Ce n’est plus vraiment mon problème, Dieu merci, mais si je désirais obtenir un avortement en Trumpélie, j’aurais simplement à repérer les cliniques dont l’entrée est obstruée par des manifestants qui brandissent des photos de fœtus et haranguent avec véhémence les femmes qui tentent d’entrer.

(Remarquez bien que les pro-choix, eux, ne manifestent pas devant les bureaux d’obstétriciens pour humilier et culpabiliser les femmes qui ont décidé de garder leur bébé.)

Dans plusieurs États, dont le Tennessee, on oblige les femmes qui demandent un avortement à «réfléchir» pendant  au moins 48 heures après la consultation initiale et à subir une échographie qui leur fournit une image de l’embryon.

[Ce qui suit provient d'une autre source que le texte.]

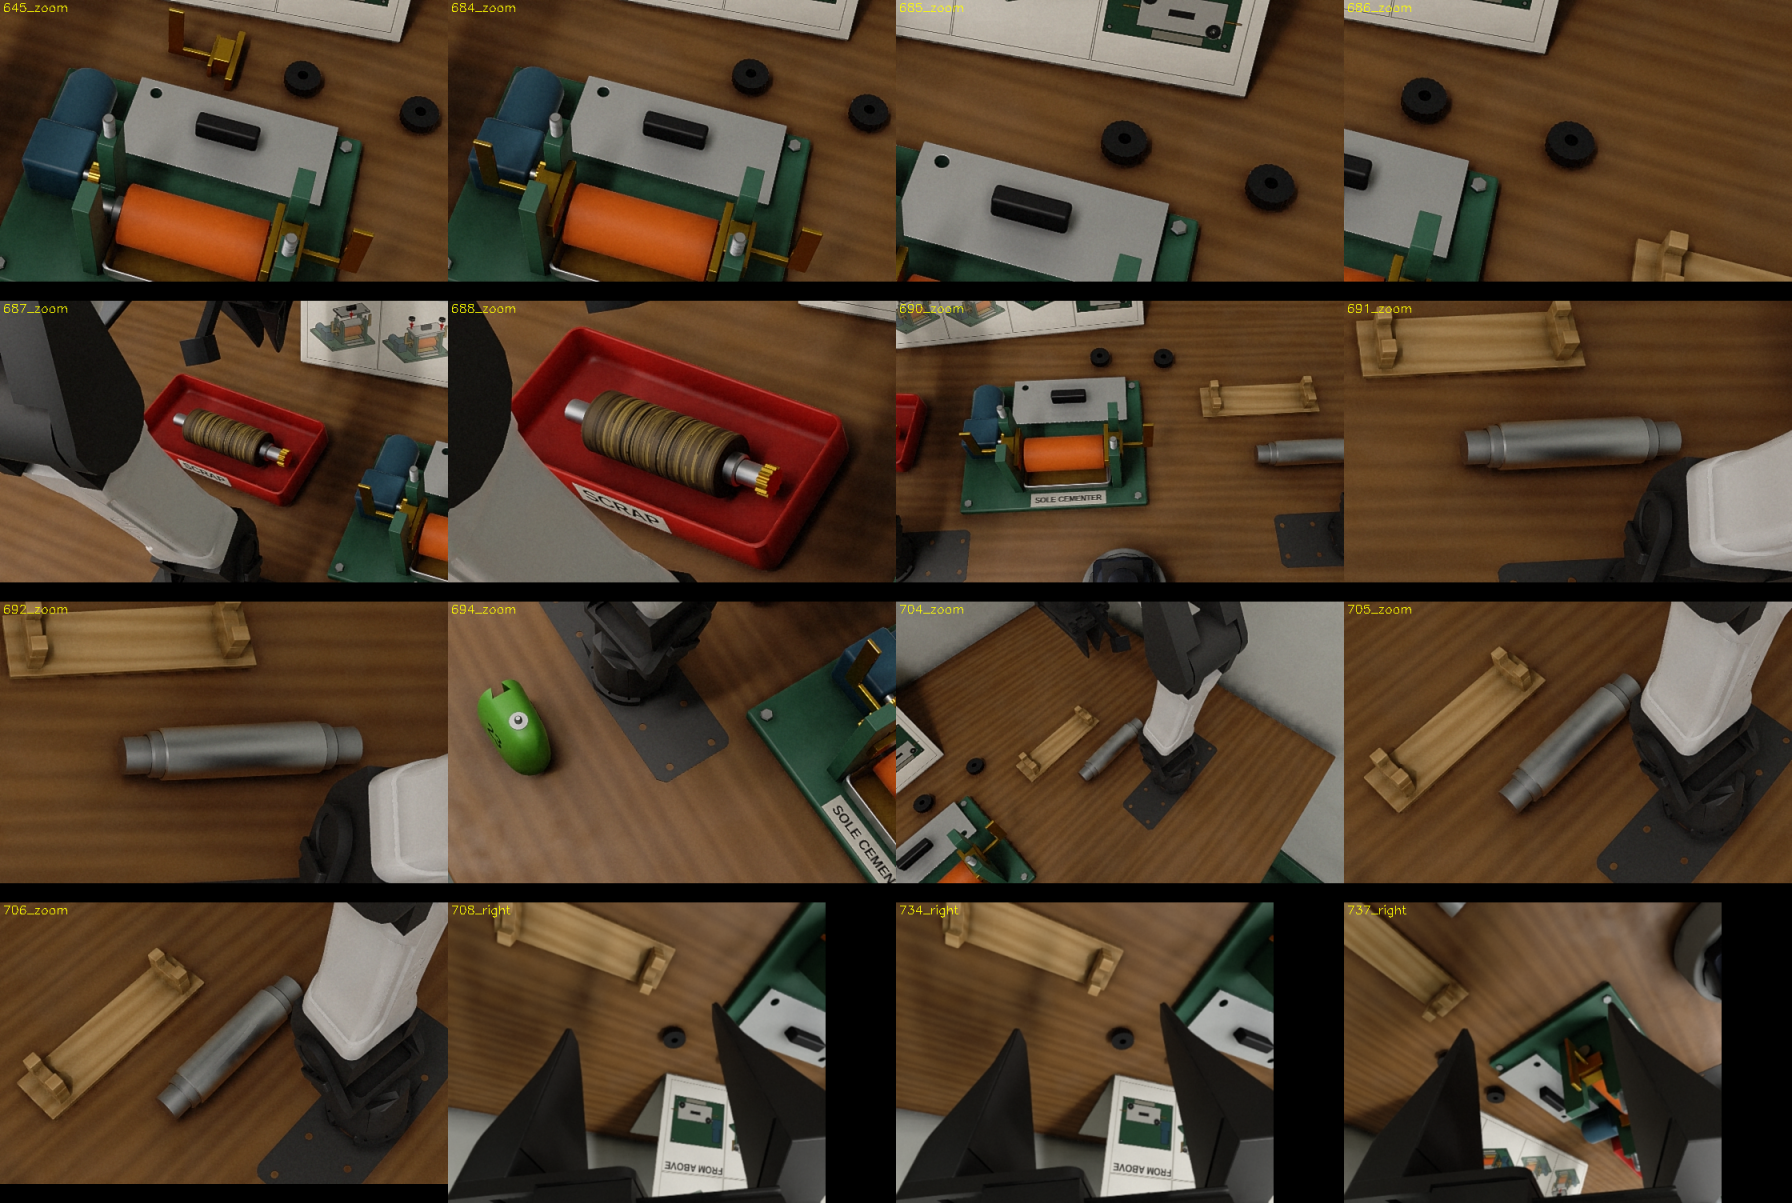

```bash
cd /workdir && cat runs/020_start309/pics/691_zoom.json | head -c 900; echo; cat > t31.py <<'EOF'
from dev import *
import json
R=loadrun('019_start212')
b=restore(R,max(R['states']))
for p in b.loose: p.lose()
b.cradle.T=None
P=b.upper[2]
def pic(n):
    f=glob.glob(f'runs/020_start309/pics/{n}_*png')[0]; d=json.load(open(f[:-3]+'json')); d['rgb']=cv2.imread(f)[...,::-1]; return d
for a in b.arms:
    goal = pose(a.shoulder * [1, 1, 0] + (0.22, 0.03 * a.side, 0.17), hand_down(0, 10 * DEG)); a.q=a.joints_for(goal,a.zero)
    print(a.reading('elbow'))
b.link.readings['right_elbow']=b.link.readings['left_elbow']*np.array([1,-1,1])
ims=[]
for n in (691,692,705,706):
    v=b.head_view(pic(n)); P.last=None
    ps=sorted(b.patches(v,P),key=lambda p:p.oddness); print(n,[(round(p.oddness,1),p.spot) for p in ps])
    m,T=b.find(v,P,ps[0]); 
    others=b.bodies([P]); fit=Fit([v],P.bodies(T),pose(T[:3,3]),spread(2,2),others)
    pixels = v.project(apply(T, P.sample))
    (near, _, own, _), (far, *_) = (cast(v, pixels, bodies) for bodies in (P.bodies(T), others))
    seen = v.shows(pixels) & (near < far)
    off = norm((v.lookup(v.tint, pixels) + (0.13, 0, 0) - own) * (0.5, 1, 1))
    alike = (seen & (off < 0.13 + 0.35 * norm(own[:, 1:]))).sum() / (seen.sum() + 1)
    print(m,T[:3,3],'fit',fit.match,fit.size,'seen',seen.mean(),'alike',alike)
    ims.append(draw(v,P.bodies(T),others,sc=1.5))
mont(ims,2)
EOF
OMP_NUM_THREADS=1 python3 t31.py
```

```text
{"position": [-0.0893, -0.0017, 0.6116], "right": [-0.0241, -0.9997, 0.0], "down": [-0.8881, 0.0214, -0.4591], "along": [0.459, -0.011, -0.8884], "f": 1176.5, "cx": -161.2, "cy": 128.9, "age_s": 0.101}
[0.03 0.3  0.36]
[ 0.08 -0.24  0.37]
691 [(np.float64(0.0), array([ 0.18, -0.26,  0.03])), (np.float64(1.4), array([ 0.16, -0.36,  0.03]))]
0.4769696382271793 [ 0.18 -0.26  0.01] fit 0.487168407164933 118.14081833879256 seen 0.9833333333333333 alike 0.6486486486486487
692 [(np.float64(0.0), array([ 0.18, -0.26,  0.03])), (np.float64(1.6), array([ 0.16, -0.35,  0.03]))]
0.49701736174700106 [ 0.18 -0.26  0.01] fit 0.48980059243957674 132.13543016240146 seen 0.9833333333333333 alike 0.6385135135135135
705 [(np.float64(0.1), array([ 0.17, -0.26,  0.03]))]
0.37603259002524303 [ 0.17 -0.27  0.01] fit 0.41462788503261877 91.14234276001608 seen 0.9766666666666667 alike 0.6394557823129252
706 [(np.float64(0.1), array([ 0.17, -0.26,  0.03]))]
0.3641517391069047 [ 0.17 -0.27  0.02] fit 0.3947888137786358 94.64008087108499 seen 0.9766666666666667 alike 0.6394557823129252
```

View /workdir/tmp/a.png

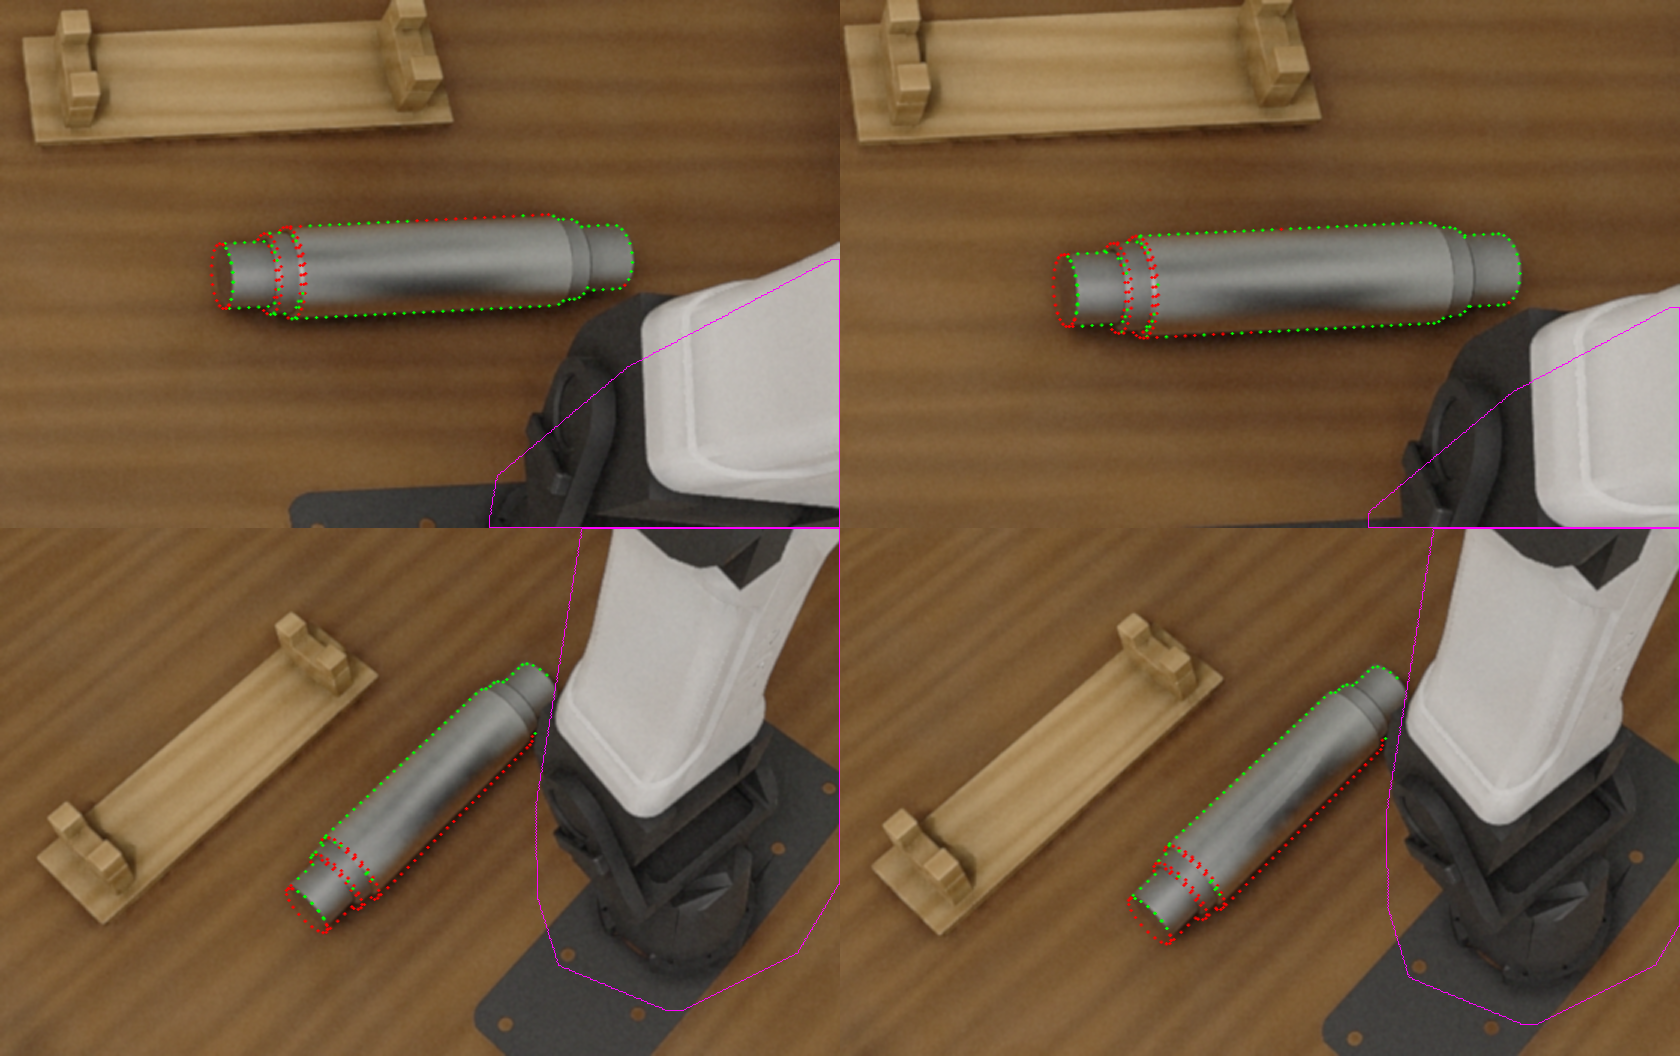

Récemment, le Kentucky et le Mississipi ont légiféré de manière à interdire l’avortement après la sixième semaine de grossesse. (À ce stade, la grossesse est si peu avancée que beaucoup de femmes ignorent encore qu’elles sont enceintes.) Dans les deux cas, cependant, des juges fédéraux ont pour un bref laps de temps empêché la mise en oeuvre de ces lois.

 

Petite fille, femme ou grand-mère

J’adore la Trumpélie pour des raisons que vous commencez à connaître si vous lisez assidûment ce blogue. Je la déteste pour une autre série de motifs qui vous sont probablement de plus en plus familiers également. À force de faire la navette entre les deux bords du 45parallèle, je me dis souvent que tant qu’à être une petite fille, une femme ou une grand-mère, mieux vaut l’être icitte qu’aux États.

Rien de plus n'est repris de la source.